If you're not sure where to start when looking for the next multi-bagger, there are a few key trends you should keep an eye out for. Ideally, a business will show two trends; firstly a growing return on capital employed (ROCE) and secondly, an increasing amount of capital employed. This shows us that it's a compounding machine, able to continually reinvest its earnings back into the business and generate higher returns. Speaking of which, we noticed some great changes in Amtel Holdings Berhad's (KLSE:AMTEL) returns on capital, so let's have a look.
Understanding Return On Capital Employed (ROCE)

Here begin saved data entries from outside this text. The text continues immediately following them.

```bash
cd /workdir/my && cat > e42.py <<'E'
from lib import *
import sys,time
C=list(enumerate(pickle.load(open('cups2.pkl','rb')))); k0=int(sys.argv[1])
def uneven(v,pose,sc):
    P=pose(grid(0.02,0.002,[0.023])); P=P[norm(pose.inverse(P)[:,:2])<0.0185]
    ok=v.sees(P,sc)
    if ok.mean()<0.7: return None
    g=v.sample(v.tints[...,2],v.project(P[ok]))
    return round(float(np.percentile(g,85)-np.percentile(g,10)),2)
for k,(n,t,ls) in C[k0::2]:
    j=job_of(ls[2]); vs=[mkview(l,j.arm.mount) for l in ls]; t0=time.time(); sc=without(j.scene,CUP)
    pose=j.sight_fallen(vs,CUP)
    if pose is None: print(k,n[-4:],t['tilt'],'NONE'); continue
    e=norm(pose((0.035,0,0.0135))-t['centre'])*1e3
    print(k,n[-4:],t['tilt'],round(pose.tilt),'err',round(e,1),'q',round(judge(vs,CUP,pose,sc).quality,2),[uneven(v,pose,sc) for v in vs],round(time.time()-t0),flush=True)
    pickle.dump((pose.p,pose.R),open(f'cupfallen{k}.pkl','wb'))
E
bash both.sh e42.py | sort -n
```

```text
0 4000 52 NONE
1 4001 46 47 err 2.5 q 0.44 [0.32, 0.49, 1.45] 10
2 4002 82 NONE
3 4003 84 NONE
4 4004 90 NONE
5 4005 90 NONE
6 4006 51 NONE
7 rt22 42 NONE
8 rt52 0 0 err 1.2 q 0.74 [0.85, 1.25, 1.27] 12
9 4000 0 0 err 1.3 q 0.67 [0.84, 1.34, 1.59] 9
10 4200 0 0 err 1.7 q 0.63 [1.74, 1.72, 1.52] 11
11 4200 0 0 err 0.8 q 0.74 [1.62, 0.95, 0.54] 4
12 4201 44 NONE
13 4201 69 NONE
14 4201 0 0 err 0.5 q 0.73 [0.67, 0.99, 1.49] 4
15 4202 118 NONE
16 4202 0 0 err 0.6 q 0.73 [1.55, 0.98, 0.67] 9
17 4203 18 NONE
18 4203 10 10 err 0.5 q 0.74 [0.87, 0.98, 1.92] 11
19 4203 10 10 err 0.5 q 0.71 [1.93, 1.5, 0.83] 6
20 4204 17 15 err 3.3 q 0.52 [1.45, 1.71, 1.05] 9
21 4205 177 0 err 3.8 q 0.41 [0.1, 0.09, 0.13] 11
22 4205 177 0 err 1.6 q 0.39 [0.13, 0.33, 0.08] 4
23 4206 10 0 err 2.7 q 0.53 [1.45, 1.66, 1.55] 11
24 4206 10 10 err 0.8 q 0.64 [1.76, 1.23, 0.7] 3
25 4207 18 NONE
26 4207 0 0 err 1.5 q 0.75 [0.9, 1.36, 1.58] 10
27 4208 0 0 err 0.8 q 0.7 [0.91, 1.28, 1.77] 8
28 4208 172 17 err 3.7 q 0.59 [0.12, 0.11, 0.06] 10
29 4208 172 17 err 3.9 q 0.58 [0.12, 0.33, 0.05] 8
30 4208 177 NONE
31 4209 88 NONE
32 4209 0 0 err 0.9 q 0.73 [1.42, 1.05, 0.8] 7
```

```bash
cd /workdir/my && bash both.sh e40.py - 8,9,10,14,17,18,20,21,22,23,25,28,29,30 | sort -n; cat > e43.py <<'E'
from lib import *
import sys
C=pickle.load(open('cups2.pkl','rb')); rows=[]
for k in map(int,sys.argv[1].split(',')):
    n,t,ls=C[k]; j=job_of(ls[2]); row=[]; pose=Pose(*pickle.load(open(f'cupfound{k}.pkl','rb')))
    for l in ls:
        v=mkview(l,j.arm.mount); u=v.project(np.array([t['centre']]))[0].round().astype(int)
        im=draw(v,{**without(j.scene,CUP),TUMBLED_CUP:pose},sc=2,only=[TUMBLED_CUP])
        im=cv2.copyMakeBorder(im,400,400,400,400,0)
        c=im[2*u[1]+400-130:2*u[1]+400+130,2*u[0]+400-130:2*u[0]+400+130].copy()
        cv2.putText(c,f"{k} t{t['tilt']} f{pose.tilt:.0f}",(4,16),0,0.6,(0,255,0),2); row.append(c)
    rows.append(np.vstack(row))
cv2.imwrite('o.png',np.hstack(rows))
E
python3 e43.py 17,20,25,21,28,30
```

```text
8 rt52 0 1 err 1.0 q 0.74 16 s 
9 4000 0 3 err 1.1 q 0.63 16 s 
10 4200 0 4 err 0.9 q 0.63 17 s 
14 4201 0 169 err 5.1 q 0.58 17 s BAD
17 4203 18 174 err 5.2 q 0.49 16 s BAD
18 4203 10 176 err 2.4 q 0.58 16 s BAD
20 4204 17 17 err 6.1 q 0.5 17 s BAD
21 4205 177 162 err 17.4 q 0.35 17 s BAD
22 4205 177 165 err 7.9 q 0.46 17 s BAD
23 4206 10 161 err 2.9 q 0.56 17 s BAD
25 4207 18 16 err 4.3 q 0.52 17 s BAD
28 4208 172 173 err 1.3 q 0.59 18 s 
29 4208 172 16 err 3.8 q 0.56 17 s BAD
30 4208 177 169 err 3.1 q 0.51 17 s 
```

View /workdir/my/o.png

If you haven't worked with ROCE before, it measures the 'return' (pre-tax profit) a company generates from capital employed in its business. To calculate this metric for Amtel Holdings Berhad, this is the formula:
Return on Capital Employed = Earnings Before Interest and Tax (EBIT) ÷ (Total Assets - Current Liabilities)
0.077 = RM5.1m ÷ (RM80m - RM14m) (Based on the trailing twelve months to August 2022).
So, Amtel Holdings Berhad has an ROCE of 7.7%. In absolute terms, that's a low return and it also under-performs the Electronic industry average of 15%.
Check out our latest analysis for Amtel Holdings Berhad
While the past is not representative of the future, it can be helpful to know how a company has performed historically, which is why we have this chart above. If you're interested in investigating Amtel Holdings Berhad's past further, check out this free graph of past earnings, revenue and cash flow.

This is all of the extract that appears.